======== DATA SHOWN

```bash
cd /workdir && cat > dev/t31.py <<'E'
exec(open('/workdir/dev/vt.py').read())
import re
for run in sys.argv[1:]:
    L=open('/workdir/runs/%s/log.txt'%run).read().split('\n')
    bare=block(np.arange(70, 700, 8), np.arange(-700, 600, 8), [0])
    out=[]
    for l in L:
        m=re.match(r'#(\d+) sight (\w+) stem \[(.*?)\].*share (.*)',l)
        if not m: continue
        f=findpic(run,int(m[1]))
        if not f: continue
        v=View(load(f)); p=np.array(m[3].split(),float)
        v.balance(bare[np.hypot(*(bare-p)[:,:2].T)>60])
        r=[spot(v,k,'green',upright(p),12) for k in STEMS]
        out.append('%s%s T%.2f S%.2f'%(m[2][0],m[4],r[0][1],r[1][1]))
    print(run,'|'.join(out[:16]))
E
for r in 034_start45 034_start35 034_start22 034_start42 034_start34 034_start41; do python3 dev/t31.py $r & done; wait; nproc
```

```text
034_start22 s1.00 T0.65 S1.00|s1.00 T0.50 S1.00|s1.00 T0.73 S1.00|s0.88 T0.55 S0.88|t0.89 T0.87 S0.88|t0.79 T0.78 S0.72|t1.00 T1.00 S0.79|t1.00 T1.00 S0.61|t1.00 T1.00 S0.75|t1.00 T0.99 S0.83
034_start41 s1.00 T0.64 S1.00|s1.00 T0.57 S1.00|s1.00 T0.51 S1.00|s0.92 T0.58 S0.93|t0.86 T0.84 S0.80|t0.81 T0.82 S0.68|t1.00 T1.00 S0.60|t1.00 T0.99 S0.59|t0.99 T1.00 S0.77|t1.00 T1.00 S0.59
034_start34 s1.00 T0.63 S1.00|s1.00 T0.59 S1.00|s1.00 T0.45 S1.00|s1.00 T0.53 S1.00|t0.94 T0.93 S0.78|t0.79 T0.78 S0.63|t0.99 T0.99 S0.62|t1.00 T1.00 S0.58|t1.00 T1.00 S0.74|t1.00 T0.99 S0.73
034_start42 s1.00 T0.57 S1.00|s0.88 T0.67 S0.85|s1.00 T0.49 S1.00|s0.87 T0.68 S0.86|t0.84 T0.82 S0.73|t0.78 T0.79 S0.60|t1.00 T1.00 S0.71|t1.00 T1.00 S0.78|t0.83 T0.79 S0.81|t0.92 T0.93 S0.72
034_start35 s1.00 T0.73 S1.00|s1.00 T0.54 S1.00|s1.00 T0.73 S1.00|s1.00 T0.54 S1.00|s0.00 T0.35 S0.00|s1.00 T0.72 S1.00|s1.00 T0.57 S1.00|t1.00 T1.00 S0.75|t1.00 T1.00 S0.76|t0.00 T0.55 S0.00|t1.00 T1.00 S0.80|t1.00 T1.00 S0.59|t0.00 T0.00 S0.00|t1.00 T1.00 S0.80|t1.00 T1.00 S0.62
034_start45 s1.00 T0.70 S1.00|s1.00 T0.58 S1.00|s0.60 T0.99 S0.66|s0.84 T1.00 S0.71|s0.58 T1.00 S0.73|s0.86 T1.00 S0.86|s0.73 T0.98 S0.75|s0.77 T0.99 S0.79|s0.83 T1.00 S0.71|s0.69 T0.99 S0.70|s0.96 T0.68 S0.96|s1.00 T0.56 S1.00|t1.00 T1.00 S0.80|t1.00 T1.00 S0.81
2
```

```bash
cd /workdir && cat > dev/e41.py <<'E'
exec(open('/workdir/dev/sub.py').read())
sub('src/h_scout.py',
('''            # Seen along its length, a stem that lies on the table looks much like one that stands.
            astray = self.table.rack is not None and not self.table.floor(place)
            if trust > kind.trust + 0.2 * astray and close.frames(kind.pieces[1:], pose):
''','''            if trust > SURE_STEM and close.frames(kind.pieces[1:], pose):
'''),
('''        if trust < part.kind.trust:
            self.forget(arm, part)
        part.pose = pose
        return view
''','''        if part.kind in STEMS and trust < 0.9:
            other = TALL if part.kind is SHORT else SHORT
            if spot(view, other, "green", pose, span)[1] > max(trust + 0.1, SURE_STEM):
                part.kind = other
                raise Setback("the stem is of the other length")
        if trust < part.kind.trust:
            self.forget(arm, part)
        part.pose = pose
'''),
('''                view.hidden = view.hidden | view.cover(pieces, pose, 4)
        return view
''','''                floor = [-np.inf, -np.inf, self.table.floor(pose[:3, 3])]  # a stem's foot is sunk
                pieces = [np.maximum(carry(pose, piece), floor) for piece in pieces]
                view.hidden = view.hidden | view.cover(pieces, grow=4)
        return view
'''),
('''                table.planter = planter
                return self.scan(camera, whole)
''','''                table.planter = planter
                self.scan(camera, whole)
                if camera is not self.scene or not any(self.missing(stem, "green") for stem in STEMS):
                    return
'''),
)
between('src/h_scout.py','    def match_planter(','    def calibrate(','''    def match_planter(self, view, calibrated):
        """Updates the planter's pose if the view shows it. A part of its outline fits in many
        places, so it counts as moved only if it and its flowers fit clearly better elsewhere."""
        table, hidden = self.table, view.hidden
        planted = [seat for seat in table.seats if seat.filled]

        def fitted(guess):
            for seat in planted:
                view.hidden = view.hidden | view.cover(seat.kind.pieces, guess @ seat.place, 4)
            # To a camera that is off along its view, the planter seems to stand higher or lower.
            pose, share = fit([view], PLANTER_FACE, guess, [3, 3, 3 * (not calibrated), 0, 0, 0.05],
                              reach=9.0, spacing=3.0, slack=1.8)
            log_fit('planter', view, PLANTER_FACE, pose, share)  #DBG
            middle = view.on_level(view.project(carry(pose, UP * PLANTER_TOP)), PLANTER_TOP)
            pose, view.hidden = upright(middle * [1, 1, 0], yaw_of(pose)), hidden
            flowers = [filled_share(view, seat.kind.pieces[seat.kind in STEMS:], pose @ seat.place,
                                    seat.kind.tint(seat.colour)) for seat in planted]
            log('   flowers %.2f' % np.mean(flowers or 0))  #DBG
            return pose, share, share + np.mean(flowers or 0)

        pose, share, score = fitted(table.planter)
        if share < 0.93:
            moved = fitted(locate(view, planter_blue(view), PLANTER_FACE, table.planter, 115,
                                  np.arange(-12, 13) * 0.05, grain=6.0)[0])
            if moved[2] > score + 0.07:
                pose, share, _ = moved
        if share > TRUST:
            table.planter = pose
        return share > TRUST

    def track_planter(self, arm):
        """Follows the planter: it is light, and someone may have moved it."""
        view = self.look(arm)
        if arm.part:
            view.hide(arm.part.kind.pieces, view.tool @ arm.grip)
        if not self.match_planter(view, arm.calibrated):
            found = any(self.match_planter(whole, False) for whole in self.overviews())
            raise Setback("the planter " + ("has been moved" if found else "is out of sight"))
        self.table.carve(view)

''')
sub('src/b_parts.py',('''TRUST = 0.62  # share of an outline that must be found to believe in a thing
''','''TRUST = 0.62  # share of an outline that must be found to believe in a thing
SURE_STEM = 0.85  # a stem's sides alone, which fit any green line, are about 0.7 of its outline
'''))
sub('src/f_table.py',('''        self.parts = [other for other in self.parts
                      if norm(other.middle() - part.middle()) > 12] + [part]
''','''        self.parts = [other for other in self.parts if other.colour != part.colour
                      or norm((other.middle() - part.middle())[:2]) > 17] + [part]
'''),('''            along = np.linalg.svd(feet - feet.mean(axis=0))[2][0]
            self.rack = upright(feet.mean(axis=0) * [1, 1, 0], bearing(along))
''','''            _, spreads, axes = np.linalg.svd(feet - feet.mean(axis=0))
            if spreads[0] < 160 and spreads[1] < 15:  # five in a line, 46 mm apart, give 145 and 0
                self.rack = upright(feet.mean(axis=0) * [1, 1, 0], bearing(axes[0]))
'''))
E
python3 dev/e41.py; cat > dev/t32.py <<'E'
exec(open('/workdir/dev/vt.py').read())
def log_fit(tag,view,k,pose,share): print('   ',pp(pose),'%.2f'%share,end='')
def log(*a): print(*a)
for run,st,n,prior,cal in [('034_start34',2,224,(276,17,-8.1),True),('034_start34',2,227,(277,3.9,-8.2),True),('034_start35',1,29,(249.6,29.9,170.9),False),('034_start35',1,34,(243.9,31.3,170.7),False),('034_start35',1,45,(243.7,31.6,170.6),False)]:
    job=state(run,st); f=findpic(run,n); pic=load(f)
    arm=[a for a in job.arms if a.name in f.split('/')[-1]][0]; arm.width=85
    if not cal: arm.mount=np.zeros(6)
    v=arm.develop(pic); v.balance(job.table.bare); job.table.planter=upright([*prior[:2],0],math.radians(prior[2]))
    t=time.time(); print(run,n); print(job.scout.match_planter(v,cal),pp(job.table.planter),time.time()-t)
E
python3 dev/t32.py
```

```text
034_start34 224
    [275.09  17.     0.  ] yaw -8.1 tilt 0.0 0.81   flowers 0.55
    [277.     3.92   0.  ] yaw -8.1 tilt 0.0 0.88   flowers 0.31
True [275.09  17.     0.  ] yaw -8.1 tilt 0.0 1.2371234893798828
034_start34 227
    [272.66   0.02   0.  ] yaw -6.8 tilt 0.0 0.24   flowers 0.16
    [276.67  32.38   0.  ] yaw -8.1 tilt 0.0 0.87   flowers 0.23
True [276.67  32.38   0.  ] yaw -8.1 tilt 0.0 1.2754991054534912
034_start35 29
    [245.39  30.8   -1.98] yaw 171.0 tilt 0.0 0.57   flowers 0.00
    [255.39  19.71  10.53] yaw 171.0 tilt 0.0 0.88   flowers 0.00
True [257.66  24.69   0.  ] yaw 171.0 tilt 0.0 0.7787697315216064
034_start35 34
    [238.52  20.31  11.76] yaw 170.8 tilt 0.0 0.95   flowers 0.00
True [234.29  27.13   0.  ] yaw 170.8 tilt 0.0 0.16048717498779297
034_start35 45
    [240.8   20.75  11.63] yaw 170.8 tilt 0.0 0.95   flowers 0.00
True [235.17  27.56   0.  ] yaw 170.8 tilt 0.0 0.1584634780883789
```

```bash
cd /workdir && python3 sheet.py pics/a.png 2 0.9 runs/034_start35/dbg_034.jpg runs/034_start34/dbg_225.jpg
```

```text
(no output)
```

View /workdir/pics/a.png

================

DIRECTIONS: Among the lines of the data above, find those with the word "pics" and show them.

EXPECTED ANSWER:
cd /workdir && python3 sheet.py pics/a.png 2 0.9 runs/034_start35/dbg_034.jpg runs/034_start34/dbg_225.jpg
View /workdir/pics/a.png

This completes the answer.